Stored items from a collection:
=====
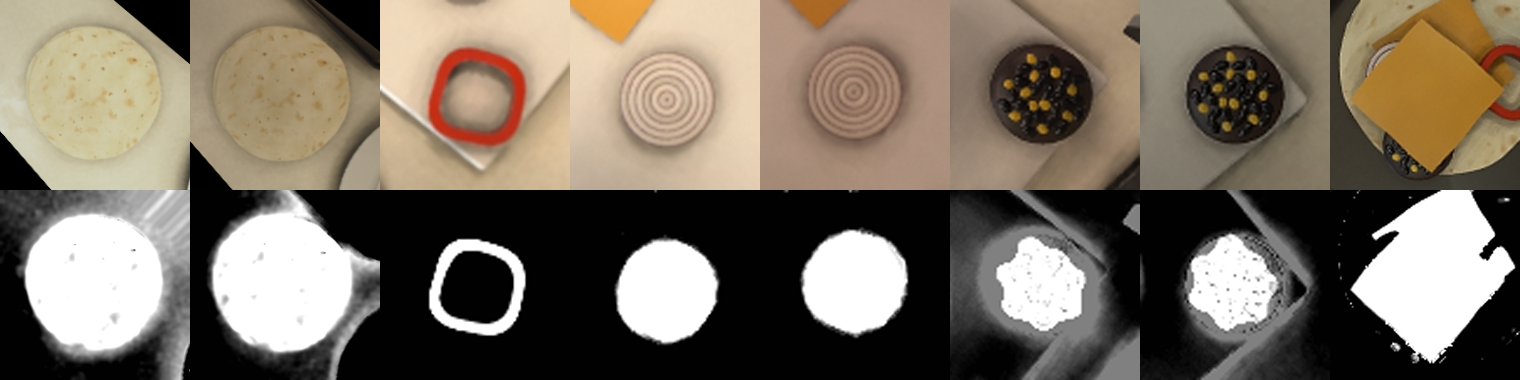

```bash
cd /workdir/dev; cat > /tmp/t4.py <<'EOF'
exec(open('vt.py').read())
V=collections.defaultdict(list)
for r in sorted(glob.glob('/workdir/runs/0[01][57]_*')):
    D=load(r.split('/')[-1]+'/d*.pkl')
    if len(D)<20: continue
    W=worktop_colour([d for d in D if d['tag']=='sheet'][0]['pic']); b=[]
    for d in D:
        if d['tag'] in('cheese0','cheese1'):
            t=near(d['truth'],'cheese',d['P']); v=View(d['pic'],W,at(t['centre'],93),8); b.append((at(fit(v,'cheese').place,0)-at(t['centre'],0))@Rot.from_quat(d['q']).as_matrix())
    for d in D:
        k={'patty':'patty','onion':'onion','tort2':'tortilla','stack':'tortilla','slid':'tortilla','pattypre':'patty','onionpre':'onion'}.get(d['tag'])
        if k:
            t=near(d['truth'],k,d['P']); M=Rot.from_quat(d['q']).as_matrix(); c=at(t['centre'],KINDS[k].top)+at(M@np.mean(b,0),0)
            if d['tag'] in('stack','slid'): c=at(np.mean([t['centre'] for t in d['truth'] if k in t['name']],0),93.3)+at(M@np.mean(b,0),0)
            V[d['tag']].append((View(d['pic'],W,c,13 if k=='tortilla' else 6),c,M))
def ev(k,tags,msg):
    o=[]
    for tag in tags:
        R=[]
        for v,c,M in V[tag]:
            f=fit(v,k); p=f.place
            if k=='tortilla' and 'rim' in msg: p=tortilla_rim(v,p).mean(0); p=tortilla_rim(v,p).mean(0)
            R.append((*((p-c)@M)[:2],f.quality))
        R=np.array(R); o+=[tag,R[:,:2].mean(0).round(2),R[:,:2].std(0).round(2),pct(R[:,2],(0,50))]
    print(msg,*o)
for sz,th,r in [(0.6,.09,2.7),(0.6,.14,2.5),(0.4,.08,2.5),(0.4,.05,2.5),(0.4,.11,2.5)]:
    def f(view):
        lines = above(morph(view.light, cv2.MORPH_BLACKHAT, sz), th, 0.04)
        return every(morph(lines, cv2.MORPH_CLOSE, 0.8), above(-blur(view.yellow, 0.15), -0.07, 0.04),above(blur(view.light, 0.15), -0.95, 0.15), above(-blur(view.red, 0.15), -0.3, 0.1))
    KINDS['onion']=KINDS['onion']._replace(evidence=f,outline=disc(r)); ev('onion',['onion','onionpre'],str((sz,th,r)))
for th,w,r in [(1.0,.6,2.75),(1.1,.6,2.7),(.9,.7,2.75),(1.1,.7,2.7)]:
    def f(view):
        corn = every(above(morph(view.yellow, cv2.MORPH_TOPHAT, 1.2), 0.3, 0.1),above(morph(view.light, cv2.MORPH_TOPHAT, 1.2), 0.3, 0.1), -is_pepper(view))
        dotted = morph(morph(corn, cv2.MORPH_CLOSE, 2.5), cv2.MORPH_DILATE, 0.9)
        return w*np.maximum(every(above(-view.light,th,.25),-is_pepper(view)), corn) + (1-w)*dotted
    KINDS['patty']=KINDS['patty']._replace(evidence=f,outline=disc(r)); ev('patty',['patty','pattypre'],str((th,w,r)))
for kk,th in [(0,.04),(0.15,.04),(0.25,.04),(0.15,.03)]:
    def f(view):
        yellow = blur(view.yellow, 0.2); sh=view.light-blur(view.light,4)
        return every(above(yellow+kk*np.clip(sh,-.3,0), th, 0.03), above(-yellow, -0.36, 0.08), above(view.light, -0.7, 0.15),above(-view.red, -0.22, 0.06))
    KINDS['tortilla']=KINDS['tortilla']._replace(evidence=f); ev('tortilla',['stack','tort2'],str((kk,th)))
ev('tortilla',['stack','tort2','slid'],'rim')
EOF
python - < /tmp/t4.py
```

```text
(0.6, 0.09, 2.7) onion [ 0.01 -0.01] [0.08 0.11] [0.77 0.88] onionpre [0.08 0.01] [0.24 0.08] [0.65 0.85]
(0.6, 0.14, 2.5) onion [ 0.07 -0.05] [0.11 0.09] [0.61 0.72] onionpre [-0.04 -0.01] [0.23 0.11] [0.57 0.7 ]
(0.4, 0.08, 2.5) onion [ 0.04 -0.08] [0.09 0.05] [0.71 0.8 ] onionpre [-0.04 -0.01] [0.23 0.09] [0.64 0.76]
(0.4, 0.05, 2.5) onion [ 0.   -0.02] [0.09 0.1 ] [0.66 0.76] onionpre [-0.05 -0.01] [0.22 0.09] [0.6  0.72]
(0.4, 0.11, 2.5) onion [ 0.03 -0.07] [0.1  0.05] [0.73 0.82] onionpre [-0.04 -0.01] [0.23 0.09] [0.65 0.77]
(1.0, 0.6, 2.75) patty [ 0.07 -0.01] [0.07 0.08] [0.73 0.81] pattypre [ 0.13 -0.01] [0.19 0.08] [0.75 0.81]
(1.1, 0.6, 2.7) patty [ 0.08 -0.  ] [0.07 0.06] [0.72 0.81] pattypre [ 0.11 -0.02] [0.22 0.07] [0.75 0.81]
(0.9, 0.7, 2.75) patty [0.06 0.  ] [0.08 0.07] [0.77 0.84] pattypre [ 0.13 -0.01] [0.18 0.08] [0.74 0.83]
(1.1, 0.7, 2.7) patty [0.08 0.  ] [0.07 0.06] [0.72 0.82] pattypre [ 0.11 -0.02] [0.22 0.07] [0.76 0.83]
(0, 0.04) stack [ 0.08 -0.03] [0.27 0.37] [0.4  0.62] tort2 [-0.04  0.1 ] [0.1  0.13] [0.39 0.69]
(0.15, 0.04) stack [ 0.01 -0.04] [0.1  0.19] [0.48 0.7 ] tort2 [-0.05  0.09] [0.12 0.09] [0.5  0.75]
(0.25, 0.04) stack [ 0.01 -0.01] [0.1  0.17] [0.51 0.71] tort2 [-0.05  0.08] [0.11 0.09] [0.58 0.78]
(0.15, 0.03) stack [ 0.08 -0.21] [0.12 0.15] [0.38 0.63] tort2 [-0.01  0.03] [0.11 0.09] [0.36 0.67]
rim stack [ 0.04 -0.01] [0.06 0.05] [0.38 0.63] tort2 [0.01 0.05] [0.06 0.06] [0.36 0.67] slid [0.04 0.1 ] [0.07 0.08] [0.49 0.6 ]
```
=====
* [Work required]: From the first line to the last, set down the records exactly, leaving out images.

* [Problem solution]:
```bash
cd /workdir/dev; cat > /tmp/t4.py <<'EOF'
exec(open('vt.py').read())
V=collections.defaultdict(list)
for r in sorted(glob.glob('/workdir/runs/0[01][57]_*')):
    D=load(r.split('/')[-1]+'/d*.pkl')
    if len(D)<20: continue
    W=worktop_colour([d for d in D if d['tag']=='sheet'][0]['pic']); b=[]
    for d in D:
        if d['tag'] in('cheese0','cheese1'):
            t=near(d['truth'],'cheese',d['P']); v=View(d['pic'],W,at(t['centre'],93),8); b.append((at(fit(v,'cheese').place,0)-at(t['centre'],0))@Rot.from_quat(d['q']).as_matrix())
    for d in D:
        k={'patty':'patty','onion':'onion','tort2':'tortilla','stack':'tortilla','slid':'tortilla','pattypre':'patty','onionpre':'onion'}.get(d['tag'])
        if k:
            t=near(d['truth'],k,d['P']); M=Rot.from_quat(d['q']).as_matrix(); c=at(t['centre'],KINDS[k].top)+at(M@np.mean(b,0),0)
            if d['tag'] in('stack','slid'): c=at(np.mean([t['centre'] for t in d['truth'] if k in t['name']],0),93.3)+at(M@np.mean(b,0),0)
            V[d['tag']].append((View(d['pic'],W,c,13 if k=='tortilla' else 6),c,M))
def ev(k,tags,msg):
    o=[]
    for tag in tags:
        R=[]
        for v,c,M in V[tag]:
            f=fit(v,k); p=f.place
            if k=='tortilla' and 'rim' in msg: p=tortilla_rim(v,p).mean(0); p=tortilla_rim(v,p).mean(0)
            R.append((*((p-c)@M)[:2],f.quality))
        R=np.array(R); o+=[tag,R[:,:2].mean(0).round(2),R[:,:2].std(0).round(2),pct(R[:,2],(0,50))]
    print(msg,*o)
for sz,th,r in [(0.6,.09,2.7),(0.6,.14,2.5),(0.4,.08,2.5),(0.4,.05,2.5),(0.4,.11,2.5)]:
    def f(view):
        lines = above(morph(view.light, cv2.MORPH_BLACKHAT, sz), th, 0.04)
        return every(morph(lines, cv2.MORPH_CLOSE, 0.8), above(-blur(view.yellow, 0.15), -0.07, 0.04),above(blur(view.light, 0.15), -0.95, 0.15), above(-blur(view.red, 0.15), -0.3, 0.1))
    KINDS['onion']=KINDS['onion']._replace(evidence=f,outline=disc(r)); ev('onion',['onion','onionpre'],str((sz,th,r)))
for th,w,r in [(1.0,.6,2.75),(1.1,.6,2.7),(.9,.7,2.75),(1.1,.7,2.7)]:
    def f(view):
        corn = every(above(morph(view.yellow, cv2.MORPH_TOPHAT, 1.2), 0.3, 0.1),above(morph(view.light, cv2.MORPH_TOPHAT, 1.2), 0.3, 0.1), -is_pepper(view))
        dotted = morph(morph(corn, cv2.MORPH_CLOSE, 2.5), cv2.MORPH_DILATE, 0.9)
        return w*np.maximum(every(above(-view.light,th,.25),-is_pepper(view)), corn) + (1-w)*dotted
    KINDS['patty']=KINDS['patty']._replace(evidence=f,outline=disc(r)); ev('patty',['patty','pattypre'],str((th,w,r)))
for kk,th in [(0,.04),(0.15,.04),(0.25,.04),(0.15,.03)]:
    def f(view):
        yellow = blur(view.yellow, 0.2); sh=view.light-blur(view.light,4)
        return every(above(yellow+kk*np.clip(sh,-.3,0), th, 0.03), above(-yellow, -0.36, 0.08), above(view.light, -0.7, 0.15),above(-view.red, -0.22, 0.06))
    KINDS['tortilla']=KINDS['tortilla']._replace(evidence=f); ev('tortilla',['stack','tort2'],str((kk,th)))
ev('tortilla',['stack','tort2','slid'],'rim')
EOF
python - < /tmp/t4.py
```

```text
(0.6, 0.09, 2.7) onion [ 0.01 -0.01] [0.08 0.11] [0.77 0.88] onionpre [0.08 0.01] [0.24 0.08] [0.65 0.85]
(0.6, 0.14, 2.5) onion [ 0.07 -0.05] [0.11 0.09] [0.61 0.72] onionpre [-0.04 -0.01] [0.23 0.11] [0.57 0.7 ]
(0.4, 0.08, 2.5) onion [ 0.04 -0.08] [0.09 0.05] [0.71 0.8 ] onionpre [-0.04 -0.01] [0.23 0.09] [0.64 0.76]
(0.4, 0.05, 2.5) onion [ 0.   -0.02] [0.09 0.1 ] [0.66 0.76] onionpre [-0.05 -0.01] [0.22 0.09] [0.6  0.72]
(0.4, 0.11, 2.5) onion [ 0.03 -0.07] [0.1  0.05] [0.73 0.82] onionpre [-0.04 -0.01] [0.23 0.09] [0.65 0.77]
(1.0, 0.6, 2.75) patty [ 0.07 -0.01] [0.07 0.08] [0.73 0.81] pattypre [ 0.13 -0.01] [0.19 0.08] [0.75 0.81]
(1.1, 0.6, 2.7) patty [ 0.08 -0.  ] [0.07 0.06] [0.72 0.81] pattypre [ 0.11 -0.02] [0.22 0.07] [0.75 0.81]
(0.9, 0.7, 2.75) patty [0.06 0.  ] [0.08 0.07] [0.77 0.84] pattypre [ 0.13 -0.01] [0.18 0.08] [0.74 0.83]
(1.1, 0.7, 2.7) patty [0.08 0.  ] [0.07 0.06] [0.72 0.82] pattypre [ 0.11 -0.02] [0.22 0.07] [0.76 0.83]
(0, 0.04) stack [ 0.08 -0.03] [0.27 0.37] [0.4  0.62] tort2 [-0.04  0.1 ] [0.1  0.13] [0.39 0.69]
(0.15, 0.04) stack [ 0.01 -0.04] [0.1  0.19] [0.48 0.7 ] tort2 [-0.05  0.09] [0.12 0.09] [0.5  0.75]
(0.25, 0.04) stack [ 0.01 -0.01] [0.1  0.17] [0.51 0.71] tort2 [-0.05  0.08] [0.11 0.09] [0.58 0.78]
(0.15, 0.03) stack [ 0.08 -0.21] [0.12 0.15] [0.38 0.63] tort2 [-0.01  0.03] [0.11 0.09] [0.36 0.67]
rim stack [ 0.04 -0.01] [0.06 0.05] [0.38 0.63] tort2 [0.01 0.05] [0.06 0.06] [0.36 0.67] slid [0.04 0.1 ] [0.07 0.08] [0.49 0.6 ]
```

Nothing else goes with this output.